Note the point in the blockquote about getting this done by the recess. Gibbs and Pelosi are being casual about the March 18 deadline, but don’t be fooled. Exit quotation: “There wasn’t any more clarity on the tick tock of the process, which is obviously, you know, a deal breaker for some people.”

Update: A little more clarity from NRO. I was wondering when Madam Speaker would insert all the legislative bribes she’ll need to make to bring centrist Dems around. Here’s the answer:

Ryan says that, come Monday, Democrats “will bring a shell piece of reconciliation legislation” to the budget committee. “The reconciliation process has to begin there,” he says. “Here’s what they’ll do: They will take the House health-care bill and mark it up so that it can become a reconciliation vehicle.

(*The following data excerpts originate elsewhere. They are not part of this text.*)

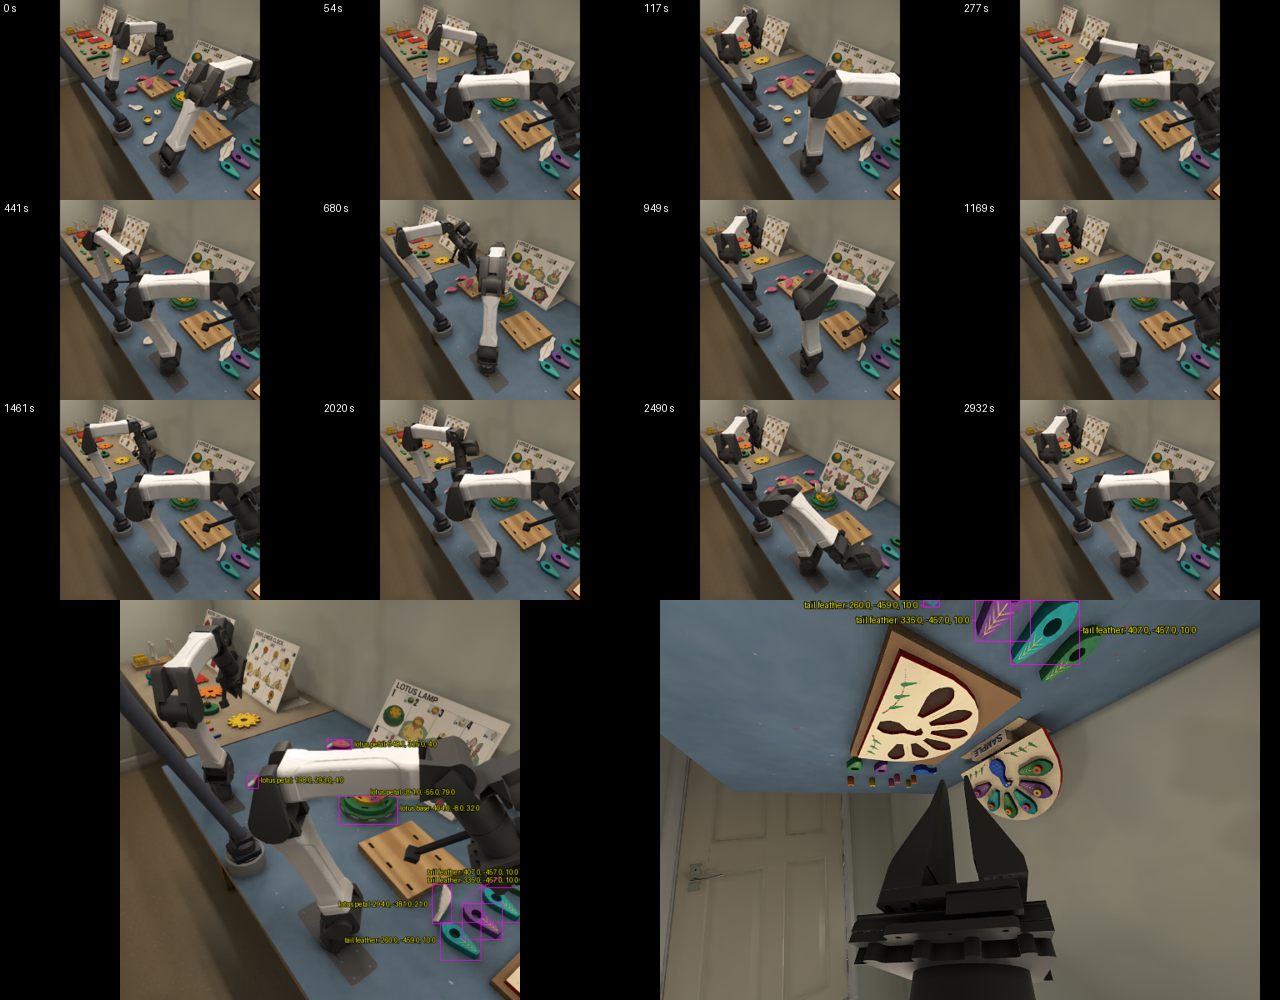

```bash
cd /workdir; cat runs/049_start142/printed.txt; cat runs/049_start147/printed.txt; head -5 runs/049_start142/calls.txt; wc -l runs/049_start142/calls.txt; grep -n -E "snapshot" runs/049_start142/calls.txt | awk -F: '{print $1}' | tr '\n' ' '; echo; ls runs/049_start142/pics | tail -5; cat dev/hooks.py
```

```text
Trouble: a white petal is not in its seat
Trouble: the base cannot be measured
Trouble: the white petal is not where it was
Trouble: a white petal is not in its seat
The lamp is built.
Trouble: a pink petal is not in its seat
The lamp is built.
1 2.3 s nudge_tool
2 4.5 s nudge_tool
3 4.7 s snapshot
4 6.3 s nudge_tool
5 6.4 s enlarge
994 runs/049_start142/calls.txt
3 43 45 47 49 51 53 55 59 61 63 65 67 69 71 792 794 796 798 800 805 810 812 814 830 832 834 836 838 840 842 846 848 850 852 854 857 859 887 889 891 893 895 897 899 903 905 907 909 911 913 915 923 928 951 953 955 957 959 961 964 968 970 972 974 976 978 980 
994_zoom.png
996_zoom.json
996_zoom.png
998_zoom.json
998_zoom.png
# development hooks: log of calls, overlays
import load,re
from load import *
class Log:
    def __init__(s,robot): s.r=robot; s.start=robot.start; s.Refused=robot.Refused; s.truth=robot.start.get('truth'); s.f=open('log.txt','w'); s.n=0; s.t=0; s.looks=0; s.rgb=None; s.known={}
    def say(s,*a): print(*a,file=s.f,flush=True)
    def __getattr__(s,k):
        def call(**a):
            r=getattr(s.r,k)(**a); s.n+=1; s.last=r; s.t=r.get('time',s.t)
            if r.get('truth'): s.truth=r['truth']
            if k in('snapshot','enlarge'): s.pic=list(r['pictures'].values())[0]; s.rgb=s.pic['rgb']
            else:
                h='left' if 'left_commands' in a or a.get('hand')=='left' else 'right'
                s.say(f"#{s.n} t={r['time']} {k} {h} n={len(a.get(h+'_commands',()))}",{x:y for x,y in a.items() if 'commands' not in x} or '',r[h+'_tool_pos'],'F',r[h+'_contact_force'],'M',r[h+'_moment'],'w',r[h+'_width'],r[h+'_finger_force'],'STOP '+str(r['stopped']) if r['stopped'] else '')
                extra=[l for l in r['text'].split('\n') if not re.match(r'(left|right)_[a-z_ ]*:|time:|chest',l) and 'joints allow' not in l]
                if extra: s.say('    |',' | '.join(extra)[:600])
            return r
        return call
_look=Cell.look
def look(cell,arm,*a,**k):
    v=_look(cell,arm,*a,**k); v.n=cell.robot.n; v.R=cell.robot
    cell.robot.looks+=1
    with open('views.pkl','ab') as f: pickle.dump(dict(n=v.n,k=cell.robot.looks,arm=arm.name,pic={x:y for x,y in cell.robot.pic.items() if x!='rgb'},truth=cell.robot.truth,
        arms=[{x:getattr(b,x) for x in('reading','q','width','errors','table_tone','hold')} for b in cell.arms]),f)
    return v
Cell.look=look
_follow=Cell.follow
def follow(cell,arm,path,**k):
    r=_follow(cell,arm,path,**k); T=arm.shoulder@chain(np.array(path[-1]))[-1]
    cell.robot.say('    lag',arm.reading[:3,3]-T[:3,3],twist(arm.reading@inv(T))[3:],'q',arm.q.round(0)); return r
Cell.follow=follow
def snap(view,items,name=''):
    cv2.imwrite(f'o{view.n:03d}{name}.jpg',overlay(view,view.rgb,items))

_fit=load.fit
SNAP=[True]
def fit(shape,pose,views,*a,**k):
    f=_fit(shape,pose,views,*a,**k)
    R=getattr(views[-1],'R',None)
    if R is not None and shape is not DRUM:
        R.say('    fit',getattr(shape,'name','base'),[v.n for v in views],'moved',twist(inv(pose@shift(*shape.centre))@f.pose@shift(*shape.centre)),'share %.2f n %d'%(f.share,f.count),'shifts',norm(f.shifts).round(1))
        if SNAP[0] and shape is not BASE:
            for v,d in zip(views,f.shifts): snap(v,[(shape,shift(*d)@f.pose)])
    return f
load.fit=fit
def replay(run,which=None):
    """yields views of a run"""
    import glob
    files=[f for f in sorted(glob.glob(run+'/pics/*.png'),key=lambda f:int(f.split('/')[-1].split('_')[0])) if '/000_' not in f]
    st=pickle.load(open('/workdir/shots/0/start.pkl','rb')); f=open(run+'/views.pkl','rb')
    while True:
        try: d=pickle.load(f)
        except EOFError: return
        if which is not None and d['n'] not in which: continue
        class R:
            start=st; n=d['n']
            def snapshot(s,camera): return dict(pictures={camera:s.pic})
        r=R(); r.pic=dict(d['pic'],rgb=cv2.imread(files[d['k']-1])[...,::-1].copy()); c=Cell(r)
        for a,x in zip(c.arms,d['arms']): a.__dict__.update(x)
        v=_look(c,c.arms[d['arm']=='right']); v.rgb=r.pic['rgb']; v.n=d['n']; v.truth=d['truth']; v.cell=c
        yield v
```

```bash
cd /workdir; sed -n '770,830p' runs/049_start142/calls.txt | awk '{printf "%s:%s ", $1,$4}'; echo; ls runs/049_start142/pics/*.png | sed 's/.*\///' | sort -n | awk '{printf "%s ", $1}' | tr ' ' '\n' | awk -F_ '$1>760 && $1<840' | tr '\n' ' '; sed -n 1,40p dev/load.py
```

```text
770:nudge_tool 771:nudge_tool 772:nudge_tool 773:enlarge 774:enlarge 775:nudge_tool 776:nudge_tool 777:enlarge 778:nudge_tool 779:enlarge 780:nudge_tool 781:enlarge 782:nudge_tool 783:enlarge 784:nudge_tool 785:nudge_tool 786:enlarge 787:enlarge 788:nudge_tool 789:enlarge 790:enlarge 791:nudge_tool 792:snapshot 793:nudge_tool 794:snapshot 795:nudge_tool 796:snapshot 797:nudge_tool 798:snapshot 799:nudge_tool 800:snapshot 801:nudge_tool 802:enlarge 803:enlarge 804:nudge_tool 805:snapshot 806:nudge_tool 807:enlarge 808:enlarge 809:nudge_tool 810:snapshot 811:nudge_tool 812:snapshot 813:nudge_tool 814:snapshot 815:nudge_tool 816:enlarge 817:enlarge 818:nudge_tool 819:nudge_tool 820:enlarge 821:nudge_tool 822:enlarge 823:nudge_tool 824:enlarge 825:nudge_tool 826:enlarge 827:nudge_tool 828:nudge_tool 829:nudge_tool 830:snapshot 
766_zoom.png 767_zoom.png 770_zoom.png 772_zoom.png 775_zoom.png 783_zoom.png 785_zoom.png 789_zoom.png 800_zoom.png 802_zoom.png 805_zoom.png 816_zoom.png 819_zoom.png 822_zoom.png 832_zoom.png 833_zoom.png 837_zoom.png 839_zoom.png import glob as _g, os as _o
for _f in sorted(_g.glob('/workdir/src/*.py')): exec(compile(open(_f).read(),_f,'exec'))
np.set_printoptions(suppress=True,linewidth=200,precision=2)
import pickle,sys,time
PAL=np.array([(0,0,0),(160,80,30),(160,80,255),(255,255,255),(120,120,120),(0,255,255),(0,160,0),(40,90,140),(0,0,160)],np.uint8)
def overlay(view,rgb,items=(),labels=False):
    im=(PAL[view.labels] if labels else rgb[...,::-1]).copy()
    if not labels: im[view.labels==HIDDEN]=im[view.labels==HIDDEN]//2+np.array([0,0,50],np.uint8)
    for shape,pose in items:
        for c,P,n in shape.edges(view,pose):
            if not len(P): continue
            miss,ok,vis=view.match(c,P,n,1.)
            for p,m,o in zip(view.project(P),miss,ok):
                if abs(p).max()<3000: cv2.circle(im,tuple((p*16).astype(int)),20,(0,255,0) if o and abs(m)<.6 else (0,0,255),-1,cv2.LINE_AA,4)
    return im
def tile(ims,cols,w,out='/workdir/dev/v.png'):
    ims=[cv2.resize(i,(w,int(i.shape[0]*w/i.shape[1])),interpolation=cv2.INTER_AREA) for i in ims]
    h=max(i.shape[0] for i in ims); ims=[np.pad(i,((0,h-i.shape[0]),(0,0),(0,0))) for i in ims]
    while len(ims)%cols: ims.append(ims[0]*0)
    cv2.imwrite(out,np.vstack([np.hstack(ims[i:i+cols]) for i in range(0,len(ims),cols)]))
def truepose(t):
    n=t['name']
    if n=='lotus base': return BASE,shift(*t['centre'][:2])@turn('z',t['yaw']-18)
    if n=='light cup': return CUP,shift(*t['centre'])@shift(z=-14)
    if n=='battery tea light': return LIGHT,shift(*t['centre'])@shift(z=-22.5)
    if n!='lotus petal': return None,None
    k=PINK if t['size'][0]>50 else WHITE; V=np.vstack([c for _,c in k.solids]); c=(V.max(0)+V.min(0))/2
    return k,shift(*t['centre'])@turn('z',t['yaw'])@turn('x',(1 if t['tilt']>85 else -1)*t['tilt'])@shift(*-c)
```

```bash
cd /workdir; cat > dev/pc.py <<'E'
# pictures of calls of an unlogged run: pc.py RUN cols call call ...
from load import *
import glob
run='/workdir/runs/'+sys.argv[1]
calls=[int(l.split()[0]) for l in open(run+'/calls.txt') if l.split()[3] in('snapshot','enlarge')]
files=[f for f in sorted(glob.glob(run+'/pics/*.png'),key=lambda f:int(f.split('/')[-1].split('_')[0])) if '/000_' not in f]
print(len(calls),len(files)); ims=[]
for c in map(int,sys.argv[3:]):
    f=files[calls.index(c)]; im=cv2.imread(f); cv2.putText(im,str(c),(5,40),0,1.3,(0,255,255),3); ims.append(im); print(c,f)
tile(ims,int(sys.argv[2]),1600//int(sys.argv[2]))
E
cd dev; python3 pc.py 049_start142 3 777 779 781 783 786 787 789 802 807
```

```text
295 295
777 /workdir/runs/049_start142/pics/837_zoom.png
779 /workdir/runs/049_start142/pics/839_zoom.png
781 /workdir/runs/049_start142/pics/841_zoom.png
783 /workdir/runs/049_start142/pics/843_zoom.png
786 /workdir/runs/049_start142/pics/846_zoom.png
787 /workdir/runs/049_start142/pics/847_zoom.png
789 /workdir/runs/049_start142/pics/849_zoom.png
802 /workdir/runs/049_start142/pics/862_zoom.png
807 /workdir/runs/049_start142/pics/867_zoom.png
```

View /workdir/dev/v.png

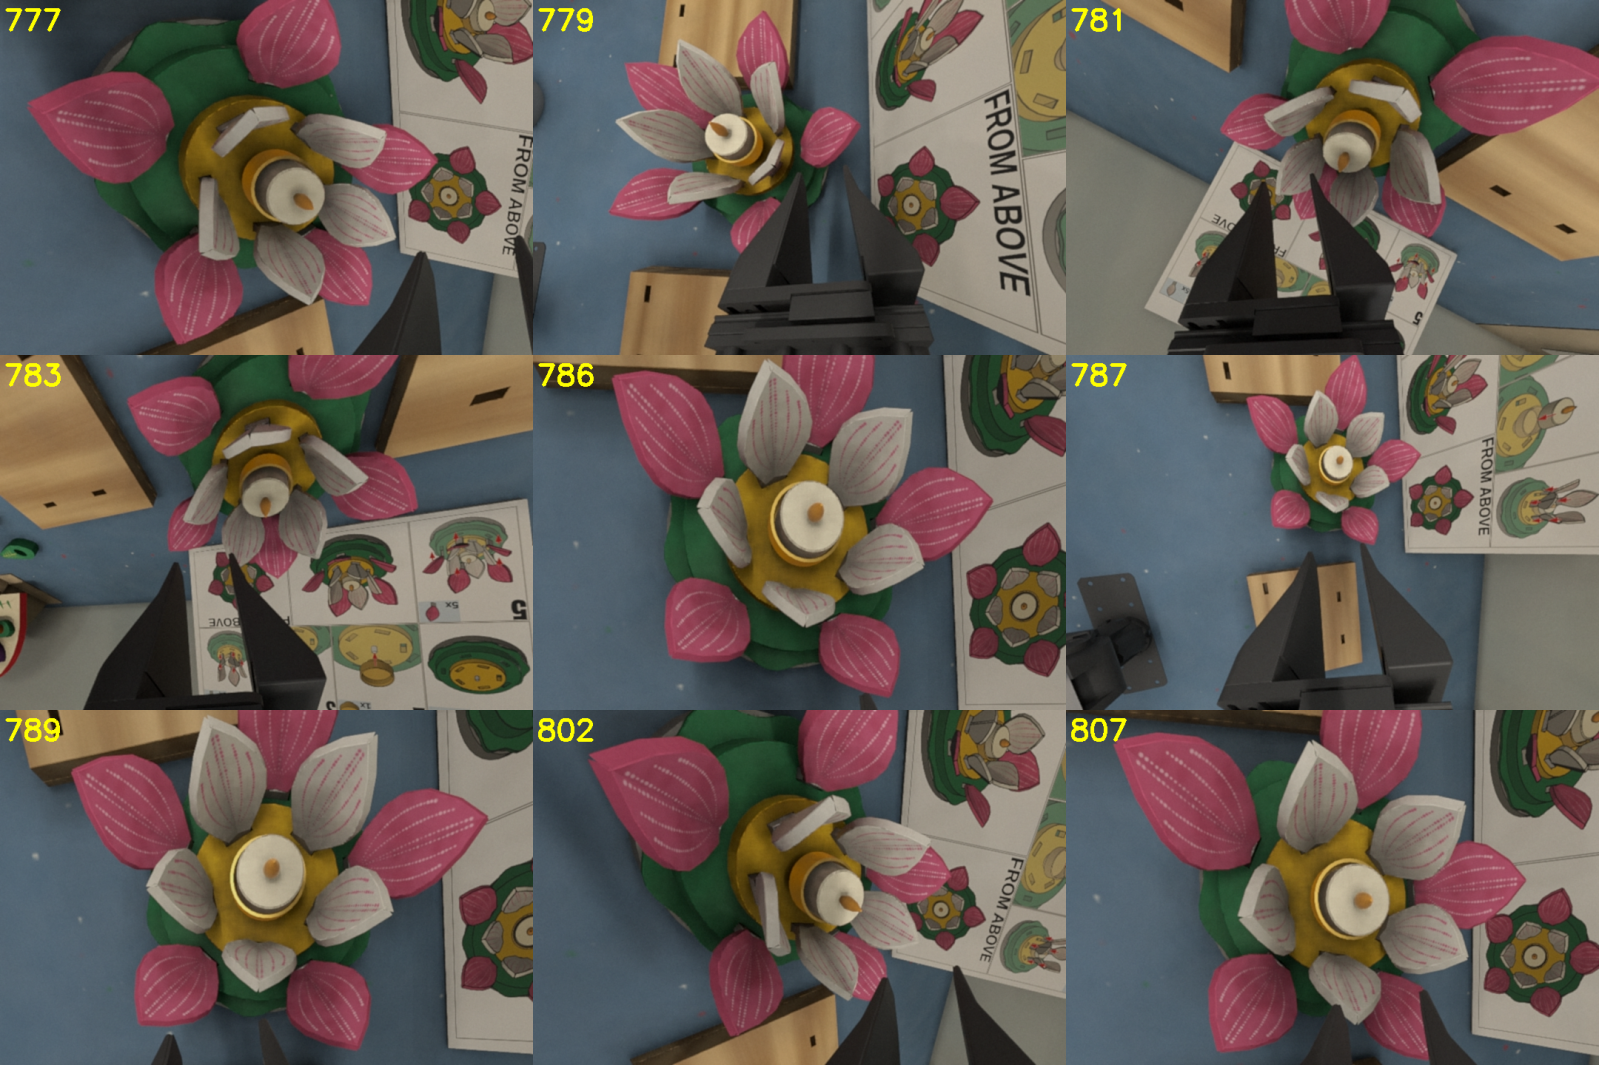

Republicans will make runs at this via motions to instruct, but since we’re outnumbered, their package will get through the committee. Then they’ll send that shell of a bill to the House Rules Committee. The rules committee will then gut the budget committee’s reconciliation bill and drop in all of the deals that Speaker Pelosi arranges with members who vote for the Senate health-care bill in the House.” Those deals, he adds, “will be hard to scrutinize, and we may never know their full extent, since many of them will be orchestrated outside of health-care legislation.”